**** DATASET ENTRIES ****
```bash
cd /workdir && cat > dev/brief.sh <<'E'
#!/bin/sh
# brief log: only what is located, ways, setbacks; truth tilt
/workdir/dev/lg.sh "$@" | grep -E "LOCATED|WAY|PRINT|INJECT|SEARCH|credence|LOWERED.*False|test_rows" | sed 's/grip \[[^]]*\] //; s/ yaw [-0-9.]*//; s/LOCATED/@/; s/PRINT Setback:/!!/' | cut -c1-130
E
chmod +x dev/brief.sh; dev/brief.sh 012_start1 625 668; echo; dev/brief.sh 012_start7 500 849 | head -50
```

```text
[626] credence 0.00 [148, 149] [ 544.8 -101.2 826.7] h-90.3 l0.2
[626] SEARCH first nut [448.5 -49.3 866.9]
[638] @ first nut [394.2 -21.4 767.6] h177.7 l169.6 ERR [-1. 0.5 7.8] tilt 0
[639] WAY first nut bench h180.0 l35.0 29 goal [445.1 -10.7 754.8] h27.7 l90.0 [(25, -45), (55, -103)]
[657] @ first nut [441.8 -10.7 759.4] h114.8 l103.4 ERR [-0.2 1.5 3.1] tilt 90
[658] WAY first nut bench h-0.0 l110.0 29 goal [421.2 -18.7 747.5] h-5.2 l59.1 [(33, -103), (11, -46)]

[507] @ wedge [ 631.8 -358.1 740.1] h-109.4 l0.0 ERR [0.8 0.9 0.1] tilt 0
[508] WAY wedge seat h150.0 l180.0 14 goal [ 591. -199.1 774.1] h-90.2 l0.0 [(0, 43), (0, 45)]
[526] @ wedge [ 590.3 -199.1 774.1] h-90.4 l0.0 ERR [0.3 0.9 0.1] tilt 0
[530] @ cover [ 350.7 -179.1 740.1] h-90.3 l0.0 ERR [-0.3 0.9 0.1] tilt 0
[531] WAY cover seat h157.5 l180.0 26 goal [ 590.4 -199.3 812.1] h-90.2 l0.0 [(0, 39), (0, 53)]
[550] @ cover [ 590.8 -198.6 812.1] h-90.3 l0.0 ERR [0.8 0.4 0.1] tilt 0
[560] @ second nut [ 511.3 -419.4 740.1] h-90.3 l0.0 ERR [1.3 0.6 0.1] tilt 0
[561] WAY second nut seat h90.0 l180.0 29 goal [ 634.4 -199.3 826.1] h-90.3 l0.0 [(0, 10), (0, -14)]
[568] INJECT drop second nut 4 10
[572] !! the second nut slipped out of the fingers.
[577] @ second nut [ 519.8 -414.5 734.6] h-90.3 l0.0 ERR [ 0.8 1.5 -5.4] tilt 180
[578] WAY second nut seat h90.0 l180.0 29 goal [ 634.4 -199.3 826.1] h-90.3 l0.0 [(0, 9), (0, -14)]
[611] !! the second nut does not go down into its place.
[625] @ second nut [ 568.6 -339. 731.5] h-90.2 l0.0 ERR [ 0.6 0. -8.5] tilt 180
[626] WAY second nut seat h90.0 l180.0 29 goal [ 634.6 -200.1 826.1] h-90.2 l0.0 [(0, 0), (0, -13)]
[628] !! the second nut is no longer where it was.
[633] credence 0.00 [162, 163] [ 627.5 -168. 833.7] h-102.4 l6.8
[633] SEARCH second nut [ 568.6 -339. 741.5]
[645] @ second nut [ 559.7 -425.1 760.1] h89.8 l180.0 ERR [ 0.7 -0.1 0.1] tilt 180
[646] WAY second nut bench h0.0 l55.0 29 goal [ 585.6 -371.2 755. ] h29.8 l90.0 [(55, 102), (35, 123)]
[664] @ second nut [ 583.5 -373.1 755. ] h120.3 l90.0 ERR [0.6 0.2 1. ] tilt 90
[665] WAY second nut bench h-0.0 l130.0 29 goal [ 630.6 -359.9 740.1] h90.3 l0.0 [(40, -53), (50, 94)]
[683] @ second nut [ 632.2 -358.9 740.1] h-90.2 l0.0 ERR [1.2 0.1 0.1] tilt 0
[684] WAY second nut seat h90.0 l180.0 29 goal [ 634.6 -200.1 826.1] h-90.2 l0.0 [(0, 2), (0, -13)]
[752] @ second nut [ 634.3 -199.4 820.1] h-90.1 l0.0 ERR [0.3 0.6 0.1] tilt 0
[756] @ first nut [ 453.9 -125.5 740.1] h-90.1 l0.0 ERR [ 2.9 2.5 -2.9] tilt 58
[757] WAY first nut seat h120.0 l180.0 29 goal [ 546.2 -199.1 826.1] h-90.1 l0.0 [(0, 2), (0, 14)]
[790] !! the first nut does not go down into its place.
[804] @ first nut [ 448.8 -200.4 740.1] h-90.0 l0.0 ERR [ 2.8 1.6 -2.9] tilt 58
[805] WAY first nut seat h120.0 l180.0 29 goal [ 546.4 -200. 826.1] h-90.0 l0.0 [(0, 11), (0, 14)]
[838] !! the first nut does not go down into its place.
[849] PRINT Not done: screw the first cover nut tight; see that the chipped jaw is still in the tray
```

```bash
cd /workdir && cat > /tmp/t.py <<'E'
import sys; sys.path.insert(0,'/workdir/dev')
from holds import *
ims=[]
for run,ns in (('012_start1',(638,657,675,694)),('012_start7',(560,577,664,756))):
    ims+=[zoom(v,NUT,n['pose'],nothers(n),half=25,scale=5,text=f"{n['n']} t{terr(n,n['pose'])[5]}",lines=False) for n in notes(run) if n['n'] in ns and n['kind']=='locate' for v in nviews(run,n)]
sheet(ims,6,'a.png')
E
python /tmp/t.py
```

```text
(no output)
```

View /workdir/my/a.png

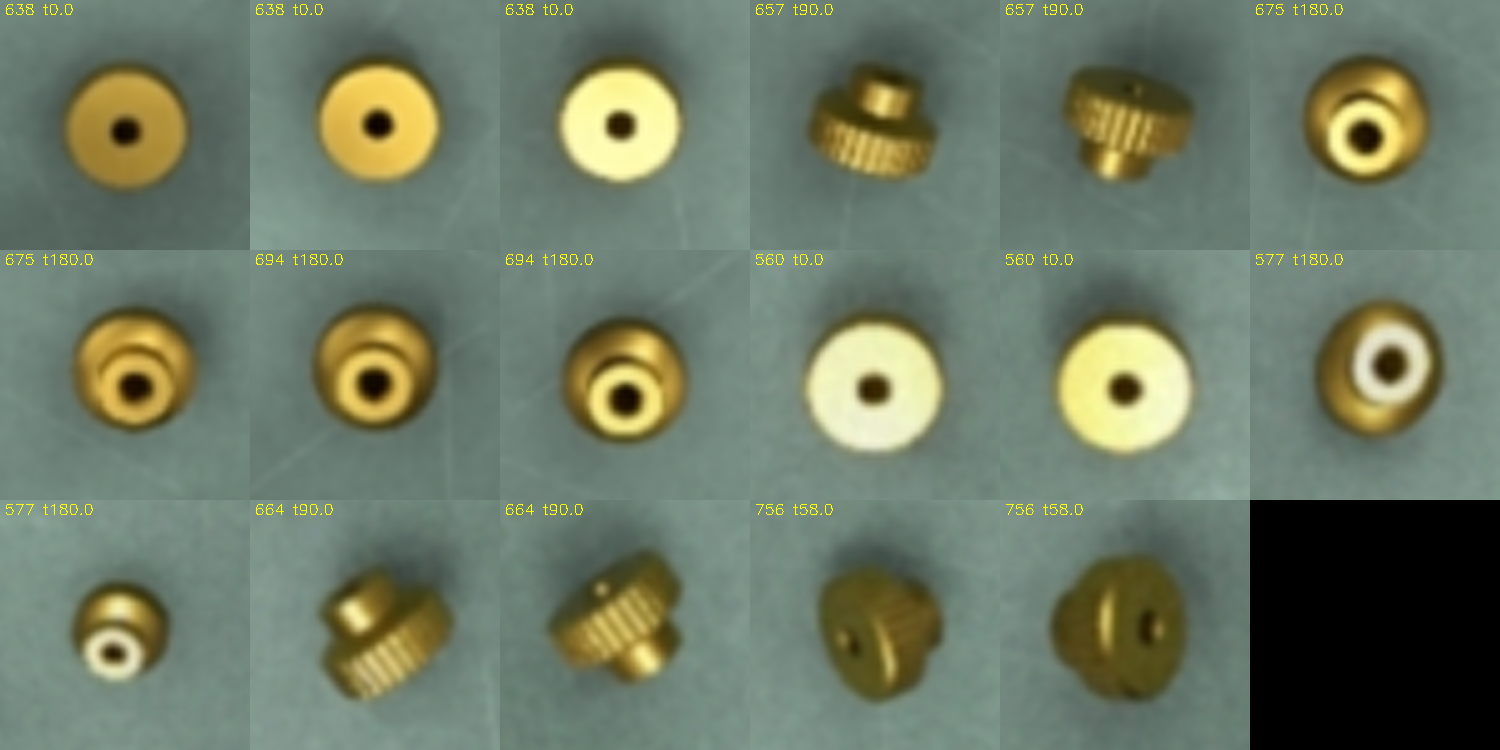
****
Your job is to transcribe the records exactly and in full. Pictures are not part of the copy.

```bash
cd /workdir && cat > dev/brief.sh <<'E'
#!/bin/sh
# brief log: only what is located, ways, setbacks; truth tilt
/workdir/dev/lg.sh "$@" | grep -E "LOCATED|WAY|PRINT|INJECT|SEARCH|credence|LOWERED.*False|test_rows" | sed 's/grip \[[^]]*\] //; s/ yaw [-0-9.]*//; s/LOCATED/@/; s/PRINT Setback:/!!/' | cut -c1-130
E
chmod +x dev/brief.sh; dev/brief.sh 012_start1 625 668; echo; dev/brief.sh 012_start7 500 849 | head -50
```

```text
[626] credence 0.00 [148, 149] [ 544.8 -101.2 826.7] h-90.3 l0.2
[626] SEARCH first nut [448.5 -49.3 866.9]
[638] @ first nut [394.2 -21.4 767.6] h177.7 l169.6 ERR [-1. 0.5 7.8] tilt 0
[639] WAY first nut bench h180.0 l35.0 29 goal [445.1 -10.7 754.8] h27.7 l90.0 [(25, -45), (55, -103)]
[657] @ first nut [441.8 -10.7 759.4] h114.8 l103.4 ERR [-0.2 1.5 3.1] tilt 90
[658] WAY first nut bench h-0.0 l110.0 29 goal [421.2 -18.7 747.5] h-5.2 l59.1 [(33, -103), (11, -46)]

[507] @ wedge [ 631.8 -358.1 740.1] h-109.4 l0.0 ERR [0.8 0.9 0.1] tilt 0
[508] WAY wedge seat h150.0 l180.0 14 goal [ 591. -199.1 774.1] h-90.2 l0.0 [(0, 43), (0, 45)]
[526] @ wedge [ 590.3 -199.1 774.1] h-90.4 l0.0 ERR [0.3 0.9 0.1] tilt 0
[530] @ cover [ 350.7 -179.1 740.1] h-90.3 l0.0 ERR [-0.3 0.9 0.1] tilt 0
[531] WAY cover seat h157.5 l180.0 26 goal [ 590.4 -199.3 812.1] h-90.2 l0.0 [(0, 39), (0, 53)]
[550] @ cover [ 590.8 -198.6 812.1] h-90.3 l0.0 ERR [0.8 0.4 0.1] tilt 0
[560] @ second nut [ 511.3 -419.4 740.1] h-90.3 l0.0 ERR [1.3 0.6 0.1] tilt 0
[561] WAY second nut seat h90.0 l180.0 29 goal [ 634.4 -199.3 826.1] h-90.3 l0.0 [(0, 10), (0, -14)]
[568] INJECT drop second nut 4 10
[572] !! the second nut slipped out of the fingers.
[577] @ second nut [ 519.8 -414.5 734.6] h-90.3 l0.0 ERR [ 0.8 1.5 -5.4] tilt 180
[578] WAY second nut seat h90.0 l180.0 29 goal [ 634.4 -199.3 826.1] h-90.3 l0.0 [(0, 9), (0, -14)]
[611] !! the second nut does not go down into its place.
[625] @ second nut [ 568.6 -339. 731.5] h-90.2 l0.0 ERR [ 0.6 0. -8.5] tilt 180
[626] WAY second nut seat h90.0 l180.0 29 goal [ 634.6 -200.1 826.1] h-90.2 l0.0 [(0, 0), (0, -13)]
[628] !! the second nut is no longer where it was.
[633] credence 0.00 [162, 163] [ 627.5 -168. 833.7] h-102.4 l6.8
[633] SEARCH second nut [ 568.6 -339. 741.5]
[645] @ second nut [ 559.7 -425.1 760.1] h89.8 l180.0 ERR [ 0.7 -0.1 0.1] tilt 180
[646] WAY second nut bench h0.0 l55.0 29 goal [ 585.6 -371.2 755. ] h29.8 l90.0 [(55, 102), (35, 123)]
[664] @ second nut [ 583.5 -373.1 755. ] h120.3 l90.0 ERR [0.6 0.2 1. ] tilt 90
[665] WAY second nut bench h-0.0 l130.0 29 goal [ 630.6 -359.9 740.1] h90.3 l0.0 [(40, -53), (50, 94)]
[683] @ second nut [ 632.2 -358.9 740.1] h-90.2 l0.0 ERR [1.2 0.1 0.1] tilt 0
[684] WAY second nut seat h90.0 l180.0 29 goal [ 634.6 -200.1 826.1] h-90.2 l0.0 [(0, 2), (0, -13)]
[752] @ second nut [ 634.3 -199.4 820.1] h-90.1 l0.0 ERR [0.3 0.6 0.1] tilt 0
[756] @ first nut [ 453.9 -125.5 740.1] h-90.1 l0.0 ERR [ 2.9 2.5 -2.9] tilt 58
[757] WAY first nut seat h120.0 l180.0 29 goal [ 546.2 -199.1 826.1] h-90.1 l0.0 [(0, 2), (0, 14)]
[790] !! the first nut does not go down into its place.
[804] @ first nut [ 448.8 -200.4 740.1] h-90.0 l0.0 ERR [ 2.8 1.6 -2.9] tilt 58
[805] WAY first nut seat h120.0 l180.0 29 goal [ 546.4 -200. 826.1] h-90.0 l0.0 [(0, 11), (0, 14)]
[838] !! the first nut does not go down into its place.
[849] PRINT Not done: screw the first cover nut tight; see that the chipped jaw is still in the tray
```

```bash
cd /workdir && cat > /tmp/t.py <<'E'
import sys; sys.path.insert(0,'/workdir/dev')
from holds import *
ims=[]
for run,ns in (('012_start1',(638,657,675,694)),('012_start7',(560,577,664,756))):
    ims+=[zoom(v,NUT,n['pose'],nothers(n),half=25,scale=5,text=f"{n['n']} t{terr(n,n['pose'])[5]}",lines=False) for n in notes(run) if n['n'] in ns and n['kind']=='locate' for v in nviews(run,n)]
sheet(ims,6,'a.png')
E
python /tmp/t.py
```

```text
(no output)
```

View /workdir/my/a.png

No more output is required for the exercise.